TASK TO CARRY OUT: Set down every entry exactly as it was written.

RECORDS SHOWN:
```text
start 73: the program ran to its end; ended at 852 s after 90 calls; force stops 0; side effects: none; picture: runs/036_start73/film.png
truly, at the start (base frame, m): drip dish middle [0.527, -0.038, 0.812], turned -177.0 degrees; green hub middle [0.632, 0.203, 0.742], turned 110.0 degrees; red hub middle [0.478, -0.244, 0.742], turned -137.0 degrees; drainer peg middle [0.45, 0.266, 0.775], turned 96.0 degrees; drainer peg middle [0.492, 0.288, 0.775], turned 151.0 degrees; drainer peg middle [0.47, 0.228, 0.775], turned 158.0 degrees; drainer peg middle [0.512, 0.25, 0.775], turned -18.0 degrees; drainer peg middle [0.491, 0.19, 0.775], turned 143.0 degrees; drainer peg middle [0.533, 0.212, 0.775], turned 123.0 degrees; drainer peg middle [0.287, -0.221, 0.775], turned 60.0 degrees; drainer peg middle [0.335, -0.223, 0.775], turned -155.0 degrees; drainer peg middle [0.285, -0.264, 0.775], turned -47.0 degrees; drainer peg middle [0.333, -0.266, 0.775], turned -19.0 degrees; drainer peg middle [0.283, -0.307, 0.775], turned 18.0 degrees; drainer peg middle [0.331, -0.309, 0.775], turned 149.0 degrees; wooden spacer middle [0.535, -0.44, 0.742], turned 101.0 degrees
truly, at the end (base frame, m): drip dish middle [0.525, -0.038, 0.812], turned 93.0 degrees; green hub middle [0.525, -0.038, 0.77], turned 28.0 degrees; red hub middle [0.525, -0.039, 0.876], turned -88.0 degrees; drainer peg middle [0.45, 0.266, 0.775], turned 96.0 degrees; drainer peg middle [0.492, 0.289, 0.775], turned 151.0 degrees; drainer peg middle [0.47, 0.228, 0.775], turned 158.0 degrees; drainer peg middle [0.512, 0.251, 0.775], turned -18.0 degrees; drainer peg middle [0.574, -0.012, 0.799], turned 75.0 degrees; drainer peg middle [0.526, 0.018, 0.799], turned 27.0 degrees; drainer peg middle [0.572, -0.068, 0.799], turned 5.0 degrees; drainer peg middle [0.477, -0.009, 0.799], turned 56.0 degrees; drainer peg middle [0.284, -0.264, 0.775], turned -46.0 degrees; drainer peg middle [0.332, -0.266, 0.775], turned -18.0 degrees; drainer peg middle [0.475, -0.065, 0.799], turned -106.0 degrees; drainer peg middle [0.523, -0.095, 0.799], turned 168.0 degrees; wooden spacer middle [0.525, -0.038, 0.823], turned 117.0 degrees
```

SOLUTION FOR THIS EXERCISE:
```text
start 73: the program ran to its end; ended at 852 s after 90 calls; force stops 0; side effects: none; picture: runs/036_start73/film.png
truly, at the start (base frame, m): drip dish middle [0.527, -0.038, 0.812], turned -177.0 degrees; green hub middle [0.632, 0.203, 0.742], turned 110.0 degrees; red hub middle [0.478, -0.244, 0.742], turned -137.0 degrees; drainer peg middle [0.45, 0.266, 0.775], turned 96.0 degrees; drainer peg middle [0.492, 0.288, 0.775], turned 151.0 degrees; drainer peg middle [0.47, 0.228, 0.775], turned 158.0 degrees; drainer peg middle [0.512, 0.25, 0.775], turned -18.0 degrees; drainer peg middle [0.491, 0.19, 0.775], turned 143.0 degrees; drainer peg middle [0.533, 0.212, 0.775], turned 123.0 degrees; drainer peg middle [0.287, -0.221, 0.775], turned 60.0 degrees; drainer peg middle [0.335, -0.223, 0.775], turned -155.0 degrees; drainer peg middle [0.285, -0.264, 0.775], turned -47.0 degrees; drainer peg middle [0.333, -0.266, 0.775], turned -19.0 degrees; drainer peg middle [0.283, -0.307, 0.775], turned 18.0 degrees; drainer peg middle [0.331, -0.309, 0.775], turned 149.0 degrees; wooden spacer middle [0.535, -0.44, 0.742], turned 101.0 degrees
truly, at the end (base frame, m): drip dish middle [0.525, -0.038, 0.812], turned 93.0 degrees; green hub middle [0.525, -0.038, 0.77], turned 28.0 degrees; red hub middle [0.525, -0.039, 0.876], turned -88.0 degrees; drainer peg middle [0.45, 0.266, 0.775], turned 96.0 degrees; drainer peg middle [0.492, 0.289, 0.775], turned 151.0 degrees; drainer peg middle [0.47, 0.228, 0.775], turned 158.0 degrees; drainer peg middle [0.512, 0.251, 0.775], turned -18.0 degrees; drainer peg middle [0.574, -0.012, 0.799], turned 75.0 degrees; drainer peg middle [0.526, 0.018, 0.799], turned 27.0 degrees; drainer peg middle [0.572, -0.068, 0.799], turned 5.0 degrees; drainer peg middle [0.477, -0.009, 0.799], turned 56.0 degrees; drainer peg middle [0.284, -0.264, 0.775], turned -46.0 degrees; drainer peg middle [0.332, -0.266, 0.775], turned -18.0 degrees; drainer peg middle [0.475, -0.065, 0.799], turned -106.0 degrees; drainer peg middle [0.523, -0.095, 0.799], turned 168.0 degrees; wooden spacer middle [0.525, -0.038, 0.823], turned 117.0 degrees
```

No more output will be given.